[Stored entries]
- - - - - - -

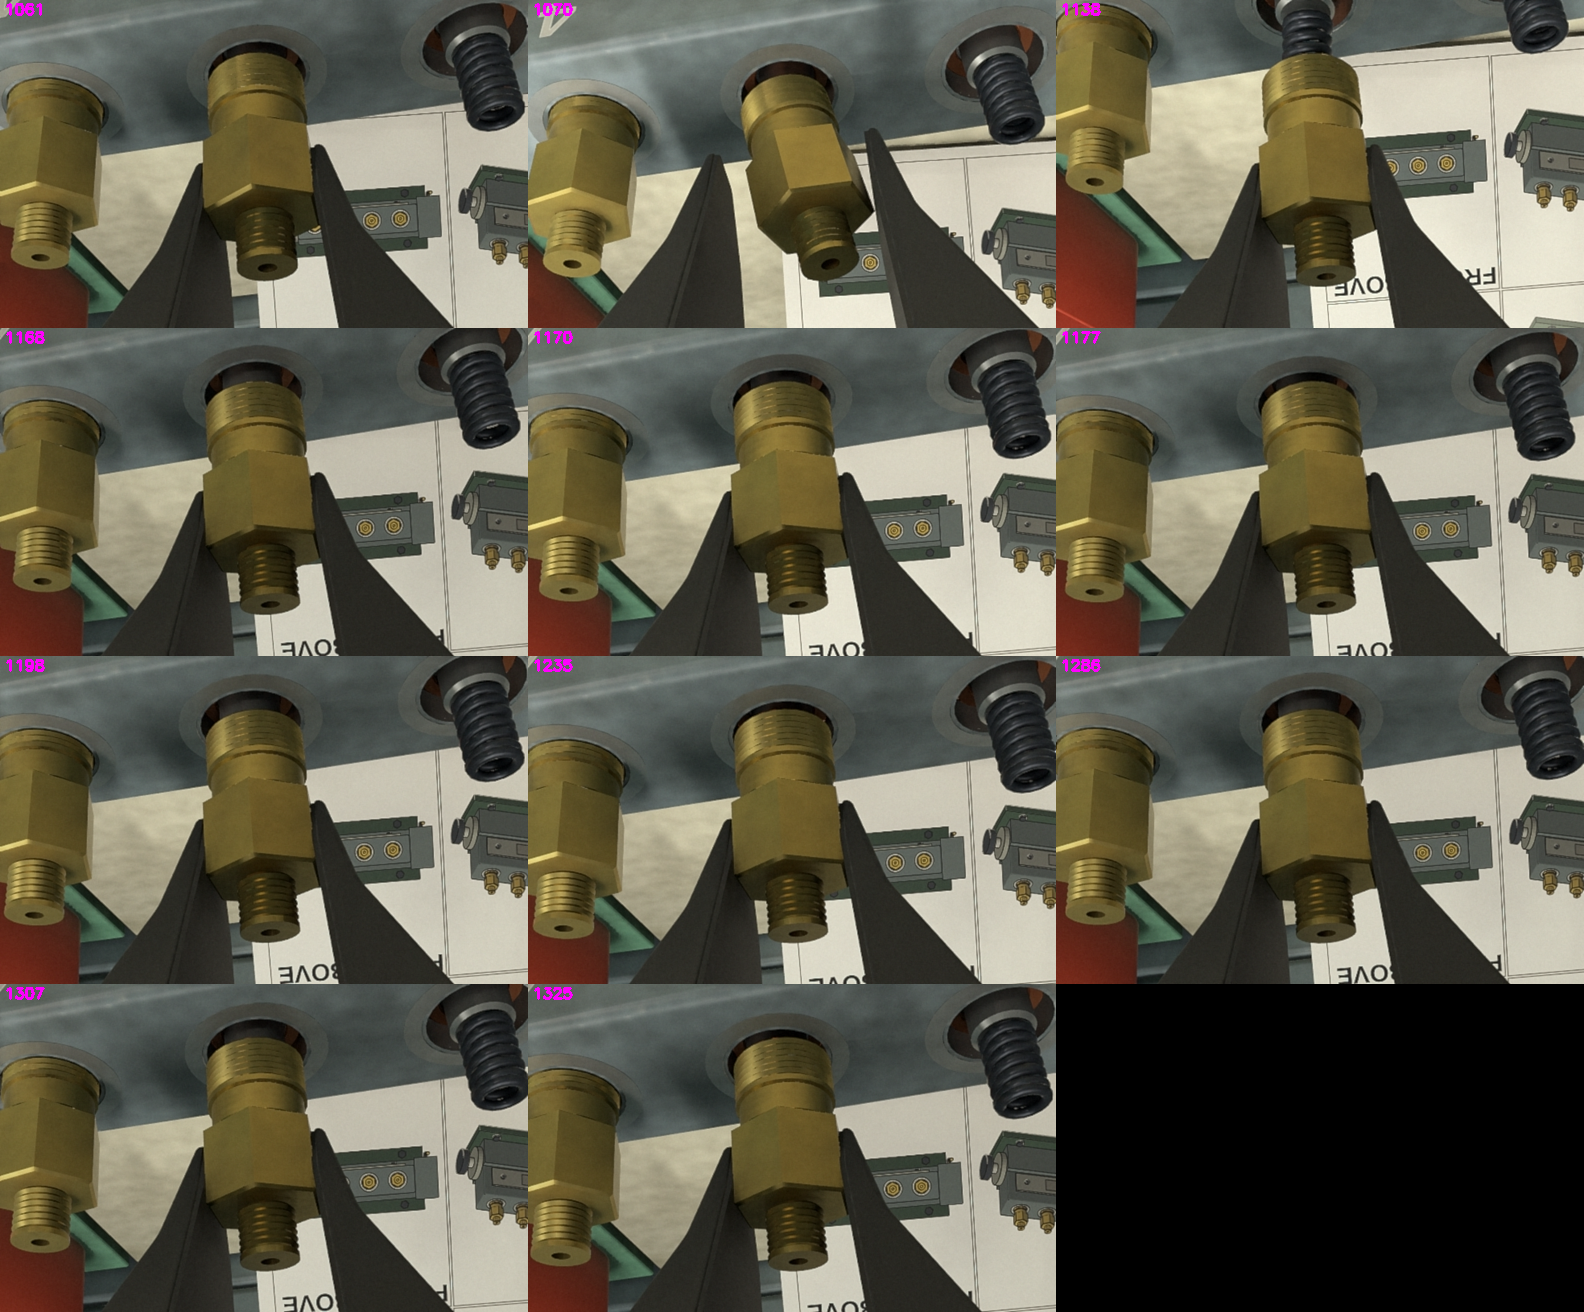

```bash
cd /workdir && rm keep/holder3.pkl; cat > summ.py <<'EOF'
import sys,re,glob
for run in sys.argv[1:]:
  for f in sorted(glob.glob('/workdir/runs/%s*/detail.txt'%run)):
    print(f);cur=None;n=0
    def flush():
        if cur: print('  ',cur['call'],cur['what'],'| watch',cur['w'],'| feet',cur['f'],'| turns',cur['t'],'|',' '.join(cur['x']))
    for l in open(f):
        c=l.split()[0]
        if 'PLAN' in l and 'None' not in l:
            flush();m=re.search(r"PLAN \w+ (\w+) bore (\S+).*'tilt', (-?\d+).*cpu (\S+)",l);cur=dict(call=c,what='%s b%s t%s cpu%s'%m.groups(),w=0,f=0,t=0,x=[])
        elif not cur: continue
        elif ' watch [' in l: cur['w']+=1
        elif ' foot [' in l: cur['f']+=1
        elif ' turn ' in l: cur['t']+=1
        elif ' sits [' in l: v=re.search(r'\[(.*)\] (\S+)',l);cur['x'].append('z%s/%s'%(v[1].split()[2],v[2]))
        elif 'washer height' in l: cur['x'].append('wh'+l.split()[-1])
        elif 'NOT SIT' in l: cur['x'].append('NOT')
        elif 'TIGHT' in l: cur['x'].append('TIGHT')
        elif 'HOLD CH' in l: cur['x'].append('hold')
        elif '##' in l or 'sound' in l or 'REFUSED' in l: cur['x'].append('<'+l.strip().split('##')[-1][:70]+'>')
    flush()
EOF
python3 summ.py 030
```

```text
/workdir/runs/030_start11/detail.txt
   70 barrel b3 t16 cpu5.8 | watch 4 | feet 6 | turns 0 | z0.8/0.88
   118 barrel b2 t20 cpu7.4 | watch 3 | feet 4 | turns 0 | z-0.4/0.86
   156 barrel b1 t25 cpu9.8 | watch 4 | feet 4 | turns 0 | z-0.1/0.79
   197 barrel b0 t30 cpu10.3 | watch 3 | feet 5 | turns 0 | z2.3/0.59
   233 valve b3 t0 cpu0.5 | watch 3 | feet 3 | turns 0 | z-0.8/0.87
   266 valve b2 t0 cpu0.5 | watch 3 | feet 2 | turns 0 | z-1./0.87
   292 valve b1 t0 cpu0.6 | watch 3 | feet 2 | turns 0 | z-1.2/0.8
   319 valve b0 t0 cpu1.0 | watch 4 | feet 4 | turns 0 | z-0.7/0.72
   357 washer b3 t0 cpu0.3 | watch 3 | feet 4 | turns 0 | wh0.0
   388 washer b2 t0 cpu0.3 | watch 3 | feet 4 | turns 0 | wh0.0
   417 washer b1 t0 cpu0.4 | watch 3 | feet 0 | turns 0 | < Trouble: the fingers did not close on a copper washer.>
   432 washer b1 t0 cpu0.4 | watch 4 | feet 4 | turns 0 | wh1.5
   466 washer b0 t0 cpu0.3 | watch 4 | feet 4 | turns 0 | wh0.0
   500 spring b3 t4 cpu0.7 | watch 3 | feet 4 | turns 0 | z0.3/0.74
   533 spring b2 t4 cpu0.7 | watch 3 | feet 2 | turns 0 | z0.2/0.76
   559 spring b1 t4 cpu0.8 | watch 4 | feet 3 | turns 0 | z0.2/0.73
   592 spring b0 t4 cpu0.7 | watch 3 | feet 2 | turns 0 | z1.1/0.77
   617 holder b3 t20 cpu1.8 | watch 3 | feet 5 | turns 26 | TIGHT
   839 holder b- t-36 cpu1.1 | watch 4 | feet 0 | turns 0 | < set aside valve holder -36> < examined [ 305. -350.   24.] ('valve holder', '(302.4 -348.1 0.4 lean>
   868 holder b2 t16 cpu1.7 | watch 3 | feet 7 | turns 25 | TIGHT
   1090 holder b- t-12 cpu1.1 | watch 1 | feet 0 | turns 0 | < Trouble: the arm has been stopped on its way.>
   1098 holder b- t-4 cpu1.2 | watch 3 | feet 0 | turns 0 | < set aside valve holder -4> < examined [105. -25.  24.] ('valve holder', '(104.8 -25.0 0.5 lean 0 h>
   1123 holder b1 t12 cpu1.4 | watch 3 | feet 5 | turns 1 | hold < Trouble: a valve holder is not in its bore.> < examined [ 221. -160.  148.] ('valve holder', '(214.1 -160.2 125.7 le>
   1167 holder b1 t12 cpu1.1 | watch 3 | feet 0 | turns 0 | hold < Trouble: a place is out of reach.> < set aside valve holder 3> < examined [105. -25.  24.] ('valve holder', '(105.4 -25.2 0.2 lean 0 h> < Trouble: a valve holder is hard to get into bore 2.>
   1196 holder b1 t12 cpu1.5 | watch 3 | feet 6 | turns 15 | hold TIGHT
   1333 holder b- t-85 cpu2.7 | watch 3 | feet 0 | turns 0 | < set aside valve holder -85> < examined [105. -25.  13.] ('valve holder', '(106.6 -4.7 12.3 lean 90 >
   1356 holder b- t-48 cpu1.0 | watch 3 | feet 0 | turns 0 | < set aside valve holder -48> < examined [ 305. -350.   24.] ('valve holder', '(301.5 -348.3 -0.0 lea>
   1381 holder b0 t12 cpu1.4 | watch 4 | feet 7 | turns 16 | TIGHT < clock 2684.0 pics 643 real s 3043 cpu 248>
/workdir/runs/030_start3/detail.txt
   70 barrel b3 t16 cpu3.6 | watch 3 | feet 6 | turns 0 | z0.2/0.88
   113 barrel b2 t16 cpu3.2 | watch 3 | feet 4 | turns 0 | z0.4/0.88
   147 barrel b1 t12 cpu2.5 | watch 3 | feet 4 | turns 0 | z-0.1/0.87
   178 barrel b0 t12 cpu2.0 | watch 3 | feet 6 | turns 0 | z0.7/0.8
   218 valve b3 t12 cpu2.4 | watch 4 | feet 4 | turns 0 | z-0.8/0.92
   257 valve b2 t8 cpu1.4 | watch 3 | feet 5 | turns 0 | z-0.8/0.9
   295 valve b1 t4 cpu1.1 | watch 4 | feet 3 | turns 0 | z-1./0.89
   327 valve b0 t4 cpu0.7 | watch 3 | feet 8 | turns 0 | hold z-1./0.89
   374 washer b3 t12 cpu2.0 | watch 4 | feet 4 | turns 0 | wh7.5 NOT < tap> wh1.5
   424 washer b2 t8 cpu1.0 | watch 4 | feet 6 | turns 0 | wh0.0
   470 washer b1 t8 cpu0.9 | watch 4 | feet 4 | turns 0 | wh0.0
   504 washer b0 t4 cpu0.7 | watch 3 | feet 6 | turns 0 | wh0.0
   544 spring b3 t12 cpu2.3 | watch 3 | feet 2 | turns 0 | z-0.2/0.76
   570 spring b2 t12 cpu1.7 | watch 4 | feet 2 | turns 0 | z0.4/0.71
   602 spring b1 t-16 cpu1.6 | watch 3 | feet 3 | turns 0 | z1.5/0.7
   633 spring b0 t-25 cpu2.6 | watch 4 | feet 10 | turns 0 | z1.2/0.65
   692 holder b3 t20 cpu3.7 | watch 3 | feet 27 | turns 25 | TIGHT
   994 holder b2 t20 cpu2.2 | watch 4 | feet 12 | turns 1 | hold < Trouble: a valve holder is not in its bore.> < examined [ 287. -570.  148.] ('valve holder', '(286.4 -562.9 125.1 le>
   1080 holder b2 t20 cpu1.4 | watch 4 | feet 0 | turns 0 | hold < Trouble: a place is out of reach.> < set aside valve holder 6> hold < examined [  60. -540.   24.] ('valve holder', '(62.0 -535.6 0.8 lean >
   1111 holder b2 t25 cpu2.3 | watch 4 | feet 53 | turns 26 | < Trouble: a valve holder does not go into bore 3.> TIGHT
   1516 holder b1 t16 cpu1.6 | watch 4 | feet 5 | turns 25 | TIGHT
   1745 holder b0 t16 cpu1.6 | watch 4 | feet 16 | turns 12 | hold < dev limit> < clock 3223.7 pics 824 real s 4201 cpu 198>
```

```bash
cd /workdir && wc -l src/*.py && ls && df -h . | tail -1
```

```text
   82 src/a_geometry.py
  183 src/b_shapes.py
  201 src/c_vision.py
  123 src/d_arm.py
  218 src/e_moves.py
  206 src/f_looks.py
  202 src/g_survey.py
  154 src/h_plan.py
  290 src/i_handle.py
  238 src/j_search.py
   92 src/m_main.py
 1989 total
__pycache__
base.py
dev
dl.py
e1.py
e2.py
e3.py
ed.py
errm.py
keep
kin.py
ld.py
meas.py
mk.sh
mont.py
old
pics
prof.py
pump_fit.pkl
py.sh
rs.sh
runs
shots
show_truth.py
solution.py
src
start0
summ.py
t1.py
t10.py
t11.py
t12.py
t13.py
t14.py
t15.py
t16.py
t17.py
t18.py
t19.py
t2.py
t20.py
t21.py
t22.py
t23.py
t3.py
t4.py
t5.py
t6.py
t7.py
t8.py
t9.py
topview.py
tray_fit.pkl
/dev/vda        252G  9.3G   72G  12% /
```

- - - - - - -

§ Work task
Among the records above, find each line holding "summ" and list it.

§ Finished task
cd /workdir && rm keep/holder3.pkl; cat > summ.py <<'EOF'
python3 summ.py 030
summ.py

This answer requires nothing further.